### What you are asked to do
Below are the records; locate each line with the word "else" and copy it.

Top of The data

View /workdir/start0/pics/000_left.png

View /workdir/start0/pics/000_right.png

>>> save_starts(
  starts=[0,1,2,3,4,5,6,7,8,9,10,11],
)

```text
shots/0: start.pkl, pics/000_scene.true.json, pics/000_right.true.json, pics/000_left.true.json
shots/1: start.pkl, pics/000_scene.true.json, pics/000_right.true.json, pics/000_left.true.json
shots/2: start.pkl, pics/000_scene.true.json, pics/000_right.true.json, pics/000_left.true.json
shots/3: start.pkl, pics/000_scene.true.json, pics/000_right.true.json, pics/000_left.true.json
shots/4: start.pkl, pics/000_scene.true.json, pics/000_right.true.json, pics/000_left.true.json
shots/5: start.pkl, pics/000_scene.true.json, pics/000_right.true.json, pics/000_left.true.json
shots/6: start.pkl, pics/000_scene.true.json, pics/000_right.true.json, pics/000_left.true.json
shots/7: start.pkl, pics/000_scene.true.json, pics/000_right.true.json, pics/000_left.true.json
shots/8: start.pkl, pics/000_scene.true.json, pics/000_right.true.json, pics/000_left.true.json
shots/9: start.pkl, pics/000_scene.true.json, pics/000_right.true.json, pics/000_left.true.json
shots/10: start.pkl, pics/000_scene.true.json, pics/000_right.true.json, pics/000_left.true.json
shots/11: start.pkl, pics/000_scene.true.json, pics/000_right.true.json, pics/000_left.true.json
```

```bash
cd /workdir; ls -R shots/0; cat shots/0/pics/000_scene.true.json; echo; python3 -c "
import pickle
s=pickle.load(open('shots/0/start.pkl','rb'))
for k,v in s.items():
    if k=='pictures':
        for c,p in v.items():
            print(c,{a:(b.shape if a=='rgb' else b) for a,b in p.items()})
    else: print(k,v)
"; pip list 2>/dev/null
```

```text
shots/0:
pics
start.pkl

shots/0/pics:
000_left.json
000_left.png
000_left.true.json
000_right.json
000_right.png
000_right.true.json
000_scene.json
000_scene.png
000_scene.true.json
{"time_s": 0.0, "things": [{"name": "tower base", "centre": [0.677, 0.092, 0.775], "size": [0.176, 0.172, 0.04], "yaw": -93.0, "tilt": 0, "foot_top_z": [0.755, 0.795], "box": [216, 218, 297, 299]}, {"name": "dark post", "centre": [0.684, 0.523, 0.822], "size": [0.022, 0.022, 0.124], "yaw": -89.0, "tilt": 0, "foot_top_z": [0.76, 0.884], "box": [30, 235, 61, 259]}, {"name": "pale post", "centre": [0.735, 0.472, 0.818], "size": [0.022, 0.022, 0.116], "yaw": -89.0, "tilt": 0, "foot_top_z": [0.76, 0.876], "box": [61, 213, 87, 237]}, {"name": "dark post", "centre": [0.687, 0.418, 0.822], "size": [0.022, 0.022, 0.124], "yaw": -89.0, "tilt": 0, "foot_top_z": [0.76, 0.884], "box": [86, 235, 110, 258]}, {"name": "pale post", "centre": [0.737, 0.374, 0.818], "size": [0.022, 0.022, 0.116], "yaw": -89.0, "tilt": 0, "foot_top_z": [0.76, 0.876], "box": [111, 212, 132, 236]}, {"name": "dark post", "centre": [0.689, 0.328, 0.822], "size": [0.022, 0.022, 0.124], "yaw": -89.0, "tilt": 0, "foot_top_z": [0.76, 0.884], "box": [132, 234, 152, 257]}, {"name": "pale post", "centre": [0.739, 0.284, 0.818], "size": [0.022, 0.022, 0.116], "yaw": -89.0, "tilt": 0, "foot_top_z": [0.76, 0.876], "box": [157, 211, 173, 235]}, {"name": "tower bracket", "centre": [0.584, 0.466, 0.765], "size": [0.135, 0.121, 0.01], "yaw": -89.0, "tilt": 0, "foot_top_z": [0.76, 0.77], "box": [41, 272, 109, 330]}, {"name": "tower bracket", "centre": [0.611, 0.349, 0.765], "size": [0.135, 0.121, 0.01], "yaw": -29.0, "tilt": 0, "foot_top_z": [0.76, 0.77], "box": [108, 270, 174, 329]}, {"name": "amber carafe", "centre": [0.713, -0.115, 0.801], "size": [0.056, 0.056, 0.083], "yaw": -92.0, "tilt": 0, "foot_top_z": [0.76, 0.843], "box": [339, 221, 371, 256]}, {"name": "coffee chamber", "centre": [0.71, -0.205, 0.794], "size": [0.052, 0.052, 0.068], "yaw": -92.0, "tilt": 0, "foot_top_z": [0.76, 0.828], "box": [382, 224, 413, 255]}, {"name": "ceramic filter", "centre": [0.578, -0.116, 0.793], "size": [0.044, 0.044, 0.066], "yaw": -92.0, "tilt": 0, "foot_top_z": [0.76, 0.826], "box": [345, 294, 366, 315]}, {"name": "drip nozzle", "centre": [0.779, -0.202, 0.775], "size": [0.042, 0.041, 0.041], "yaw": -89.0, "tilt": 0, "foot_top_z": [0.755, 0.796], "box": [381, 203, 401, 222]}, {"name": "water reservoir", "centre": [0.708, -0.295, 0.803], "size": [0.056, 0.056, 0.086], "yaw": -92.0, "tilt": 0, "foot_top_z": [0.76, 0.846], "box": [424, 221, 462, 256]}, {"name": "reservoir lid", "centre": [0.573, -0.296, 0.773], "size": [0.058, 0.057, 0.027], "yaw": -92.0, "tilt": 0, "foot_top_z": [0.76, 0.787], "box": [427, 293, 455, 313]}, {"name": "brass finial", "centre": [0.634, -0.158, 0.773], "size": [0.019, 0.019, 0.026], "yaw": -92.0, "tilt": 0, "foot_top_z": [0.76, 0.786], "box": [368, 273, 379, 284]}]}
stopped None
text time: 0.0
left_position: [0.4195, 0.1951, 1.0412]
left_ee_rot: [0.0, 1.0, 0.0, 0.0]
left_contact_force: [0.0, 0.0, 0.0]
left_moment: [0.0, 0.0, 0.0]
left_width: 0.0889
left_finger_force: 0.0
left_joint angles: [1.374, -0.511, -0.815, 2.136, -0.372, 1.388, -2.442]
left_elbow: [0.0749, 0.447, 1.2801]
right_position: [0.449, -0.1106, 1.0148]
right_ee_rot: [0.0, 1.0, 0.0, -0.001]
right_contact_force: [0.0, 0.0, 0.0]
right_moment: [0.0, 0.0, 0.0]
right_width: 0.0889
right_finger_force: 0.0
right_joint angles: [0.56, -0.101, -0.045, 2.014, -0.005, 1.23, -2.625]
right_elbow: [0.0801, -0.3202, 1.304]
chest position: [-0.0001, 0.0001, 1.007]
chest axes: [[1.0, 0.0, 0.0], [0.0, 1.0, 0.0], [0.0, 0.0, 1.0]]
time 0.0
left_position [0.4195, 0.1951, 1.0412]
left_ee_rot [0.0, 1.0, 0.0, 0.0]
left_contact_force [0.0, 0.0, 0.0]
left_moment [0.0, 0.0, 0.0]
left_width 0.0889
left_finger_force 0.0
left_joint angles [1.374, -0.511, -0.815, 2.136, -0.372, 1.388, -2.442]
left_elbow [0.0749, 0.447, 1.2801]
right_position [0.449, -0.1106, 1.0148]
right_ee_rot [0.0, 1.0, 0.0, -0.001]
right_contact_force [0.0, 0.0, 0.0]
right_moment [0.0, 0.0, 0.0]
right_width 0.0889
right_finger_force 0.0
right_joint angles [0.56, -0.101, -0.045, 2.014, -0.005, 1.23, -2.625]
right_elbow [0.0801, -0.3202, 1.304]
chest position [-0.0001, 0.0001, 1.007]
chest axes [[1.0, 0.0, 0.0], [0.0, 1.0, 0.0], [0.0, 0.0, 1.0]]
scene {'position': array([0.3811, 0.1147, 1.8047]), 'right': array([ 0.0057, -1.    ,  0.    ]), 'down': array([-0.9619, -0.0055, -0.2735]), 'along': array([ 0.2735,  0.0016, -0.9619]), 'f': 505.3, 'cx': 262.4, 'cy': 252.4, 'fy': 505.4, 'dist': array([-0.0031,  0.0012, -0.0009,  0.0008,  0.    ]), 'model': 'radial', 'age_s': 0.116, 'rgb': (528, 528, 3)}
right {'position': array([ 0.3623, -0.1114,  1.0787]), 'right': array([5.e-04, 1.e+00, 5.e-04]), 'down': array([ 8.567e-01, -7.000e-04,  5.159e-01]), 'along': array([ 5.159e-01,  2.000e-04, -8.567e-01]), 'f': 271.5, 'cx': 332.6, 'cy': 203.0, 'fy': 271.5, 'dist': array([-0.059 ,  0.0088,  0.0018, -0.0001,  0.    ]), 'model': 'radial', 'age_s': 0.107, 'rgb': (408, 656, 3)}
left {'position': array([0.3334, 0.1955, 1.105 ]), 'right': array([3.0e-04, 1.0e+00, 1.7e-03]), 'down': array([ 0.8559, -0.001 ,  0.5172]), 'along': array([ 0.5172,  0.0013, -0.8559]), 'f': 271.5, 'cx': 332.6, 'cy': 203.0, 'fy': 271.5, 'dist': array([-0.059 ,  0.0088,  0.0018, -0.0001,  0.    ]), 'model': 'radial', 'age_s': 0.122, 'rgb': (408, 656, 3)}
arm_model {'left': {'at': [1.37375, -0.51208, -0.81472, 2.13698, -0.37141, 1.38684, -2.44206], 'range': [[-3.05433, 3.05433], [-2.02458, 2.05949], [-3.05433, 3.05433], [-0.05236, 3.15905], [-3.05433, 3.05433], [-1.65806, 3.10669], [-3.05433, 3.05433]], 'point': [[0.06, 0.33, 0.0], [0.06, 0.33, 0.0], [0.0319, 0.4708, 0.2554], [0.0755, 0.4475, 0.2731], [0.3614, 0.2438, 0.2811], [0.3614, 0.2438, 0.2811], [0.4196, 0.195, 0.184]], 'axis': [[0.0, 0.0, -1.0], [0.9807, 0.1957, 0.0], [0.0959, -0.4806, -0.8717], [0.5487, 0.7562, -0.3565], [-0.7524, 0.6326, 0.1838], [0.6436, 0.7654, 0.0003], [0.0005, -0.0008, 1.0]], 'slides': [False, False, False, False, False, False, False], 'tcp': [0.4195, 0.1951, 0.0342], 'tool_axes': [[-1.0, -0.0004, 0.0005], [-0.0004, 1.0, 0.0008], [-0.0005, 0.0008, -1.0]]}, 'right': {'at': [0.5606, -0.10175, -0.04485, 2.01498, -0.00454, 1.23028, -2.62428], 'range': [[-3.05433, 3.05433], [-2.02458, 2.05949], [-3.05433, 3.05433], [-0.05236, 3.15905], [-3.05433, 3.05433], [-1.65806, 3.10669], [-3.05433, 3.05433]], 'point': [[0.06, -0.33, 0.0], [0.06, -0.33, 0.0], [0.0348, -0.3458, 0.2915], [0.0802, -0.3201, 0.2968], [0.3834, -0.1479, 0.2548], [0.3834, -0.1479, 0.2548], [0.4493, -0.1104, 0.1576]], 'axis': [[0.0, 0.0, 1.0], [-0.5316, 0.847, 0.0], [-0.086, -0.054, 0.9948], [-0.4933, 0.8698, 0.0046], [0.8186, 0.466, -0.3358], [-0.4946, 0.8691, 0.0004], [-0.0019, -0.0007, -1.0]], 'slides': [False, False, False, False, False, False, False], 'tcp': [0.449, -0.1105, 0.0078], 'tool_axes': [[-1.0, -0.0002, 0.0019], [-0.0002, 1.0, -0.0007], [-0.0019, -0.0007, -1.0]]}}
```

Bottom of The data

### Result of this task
            print(c,{a:(b.shape if a=='rgb' else b) for a,b in p.items()})
    else: print(k,v)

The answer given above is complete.